Between these two claims – that the Vatican must have some territory and that the Italian state cannot cede an inch – there would seem to be a hopeless deadlock. This deadlock has been provisionally resolved, in a most ingenious manner, in the course of the informal conversations of the past eighteen months.
Behind the Vatican, to the west and southwest, there lies a large tract of land which is almost uninhabited. A portion of this land, perhaps of four or five square miles, is, according to the present tentative plan, to be added to the Vatican territory and constitute the material evidence of the Pontiff’s “liberty and independence.”³ But it need not be ceded by Italy in a political sense. It can first be cleared of its Italian inhabitants, technically speaking, by permitting them to take up legal residence elsewhere. Then it can be purchased outright by the Vatican. Since, in the meantime, the Italian government will have acknowledged the Pope’s sovereign status, it will not contest his right to exercise its functions over what belongs to him. But these functions need never become the occasion of a clash of political authority. There could be no clash over fiscal matters, for the State has never taxed Church property. There can obviously be no question of military affairs. Policing, care of roads and sewers and such like, could continue to be maintained by the Italian state; this would introduce no legal difficulty into the situation, since the Italian carabinieri frequently keep order during functions in St. Peter’s (which is an “edifice contiguous to the Vatican” and hence reserved to the Pope under the Law of Guarantees) although they never pass beyond the Bronze Door which symbolically separates the Kingdom of Italy from the domain of the Pope. If, then, there can never be an occasion for the Kingdom of Italy to contest the rights which the sovereign Pontiff exercises over this territory, his temporal status will be intangible, while Italy’s sovereignty will not have been diminished by an inch or a citizen.
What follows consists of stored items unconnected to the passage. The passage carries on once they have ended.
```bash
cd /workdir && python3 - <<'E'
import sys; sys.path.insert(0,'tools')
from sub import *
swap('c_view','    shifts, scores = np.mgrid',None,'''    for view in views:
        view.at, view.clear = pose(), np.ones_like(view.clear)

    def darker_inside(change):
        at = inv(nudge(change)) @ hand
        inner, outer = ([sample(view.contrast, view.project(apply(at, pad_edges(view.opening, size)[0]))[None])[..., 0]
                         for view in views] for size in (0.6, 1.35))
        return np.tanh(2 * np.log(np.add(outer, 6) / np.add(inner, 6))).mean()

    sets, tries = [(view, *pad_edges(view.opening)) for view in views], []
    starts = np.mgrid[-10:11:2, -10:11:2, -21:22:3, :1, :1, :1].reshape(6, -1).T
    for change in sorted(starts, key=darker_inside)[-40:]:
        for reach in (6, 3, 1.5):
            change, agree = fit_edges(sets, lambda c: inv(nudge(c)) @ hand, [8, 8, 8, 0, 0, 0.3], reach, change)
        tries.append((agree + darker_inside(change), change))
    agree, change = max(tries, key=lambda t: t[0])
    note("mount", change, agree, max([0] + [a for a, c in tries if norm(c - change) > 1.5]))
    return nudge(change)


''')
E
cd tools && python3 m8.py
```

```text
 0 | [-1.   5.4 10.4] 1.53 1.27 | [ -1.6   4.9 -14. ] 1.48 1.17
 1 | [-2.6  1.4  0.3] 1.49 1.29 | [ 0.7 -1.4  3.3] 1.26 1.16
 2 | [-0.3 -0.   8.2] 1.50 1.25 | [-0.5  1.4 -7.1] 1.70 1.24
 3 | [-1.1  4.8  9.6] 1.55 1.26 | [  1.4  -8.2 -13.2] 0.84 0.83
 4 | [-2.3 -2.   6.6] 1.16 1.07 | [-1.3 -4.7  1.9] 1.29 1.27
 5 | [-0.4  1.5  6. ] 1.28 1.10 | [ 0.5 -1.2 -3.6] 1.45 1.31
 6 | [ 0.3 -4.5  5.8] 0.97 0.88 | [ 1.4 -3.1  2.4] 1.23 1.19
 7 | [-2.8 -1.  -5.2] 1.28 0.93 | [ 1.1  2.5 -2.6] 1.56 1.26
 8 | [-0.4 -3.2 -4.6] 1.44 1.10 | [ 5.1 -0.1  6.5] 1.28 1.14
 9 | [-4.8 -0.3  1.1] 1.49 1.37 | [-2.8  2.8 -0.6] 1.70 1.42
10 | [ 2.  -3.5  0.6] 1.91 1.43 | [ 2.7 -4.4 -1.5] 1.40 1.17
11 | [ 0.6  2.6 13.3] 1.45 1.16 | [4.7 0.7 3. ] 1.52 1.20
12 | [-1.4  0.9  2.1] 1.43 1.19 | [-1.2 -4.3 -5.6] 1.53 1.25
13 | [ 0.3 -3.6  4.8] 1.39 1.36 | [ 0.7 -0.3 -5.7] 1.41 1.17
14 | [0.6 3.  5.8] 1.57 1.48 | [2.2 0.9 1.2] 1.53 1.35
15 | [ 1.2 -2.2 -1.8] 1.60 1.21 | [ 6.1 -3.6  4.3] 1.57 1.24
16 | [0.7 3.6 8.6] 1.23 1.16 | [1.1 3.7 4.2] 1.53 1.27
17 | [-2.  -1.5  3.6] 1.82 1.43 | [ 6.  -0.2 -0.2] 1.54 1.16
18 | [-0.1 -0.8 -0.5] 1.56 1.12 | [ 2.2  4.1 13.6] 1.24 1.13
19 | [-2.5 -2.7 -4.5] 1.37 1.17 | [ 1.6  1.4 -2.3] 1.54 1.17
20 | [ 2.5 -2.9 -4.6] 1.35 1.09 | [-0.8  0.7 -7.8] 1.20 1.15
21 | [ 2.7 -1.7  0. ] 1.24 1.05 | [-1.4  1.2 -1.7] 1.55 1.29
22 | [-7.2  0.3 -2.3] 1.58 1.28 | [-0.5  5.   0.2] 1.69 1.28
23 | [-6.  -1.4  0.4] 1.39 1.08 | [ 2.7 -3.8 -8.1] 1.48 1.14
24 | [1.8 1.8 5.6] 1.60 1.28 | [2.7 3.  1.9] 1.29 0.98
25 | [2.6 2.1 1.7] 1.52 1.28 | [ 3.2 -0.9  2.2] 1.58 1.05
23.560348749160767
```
This is not offered as a prophecy of the form which the ultimate material settlement will take. Many new factors may arise to modify it. But it presents, in broad outline, the type of settlement which at the present time is actually accepted by both sides as offering a practicable basis for further, and formal, negotiation.
IV
But it was not for the discovery of this formula that the solution of the Roman Question has waited these many years. What has made any approach to agreement seem so difficult (and to many students impossible) is the immaterial, imponderable factors involved.
For the first three or four years of Mussolini’s rule it seemed to many observers uncertain how long he would last. It is a fundamental of the Vatican’s policy that it cannot make agreements of first importance with individual statesmen, nor even with governments merely, but only with the nation itself, through a stable state truly representing the nation.
Once Mussolini’s political survival seemed reasonably assured, it was necessary to discover what his concrete intentions toward the Church were. The Duce has a reverberating anticlerical past, and is the author of impassioned pamphlets in praise of Giordano Bruno and other rebels against ecclesiastical authority. Further, he had inherited the policy of the Nationalist Party, which had fused with the Fascists just after the “March on Rome.” The Nationalists were ardent proponents of a reconciliation with the Vatican, but for purely political and nationalistic reasons, which they did not always explain with the requisite discretion. Their aim was popularly interpreted as being that of “hitching the Vatican to Italy’s chariot wheel.”
This fact aroused the misgivings of other nations. It is commonly understood in Rome that there were diplomatic efforts on the part of several governments to prevent a solution of the Roman Question. It required some time for Mussolini to establish the doctrine that no third power might exercise any pressure, direct or indirect, in any future negotiations between himself and the Vatican. The reaffirmation some eight months ago in the official Vatican organ, the Osservatore Romano, that the Roman Question was exclusively a matter between the Italian Government and the Holy See was rightly taken as indicating that a decisive stage in the informal negotiations had been successfully passed.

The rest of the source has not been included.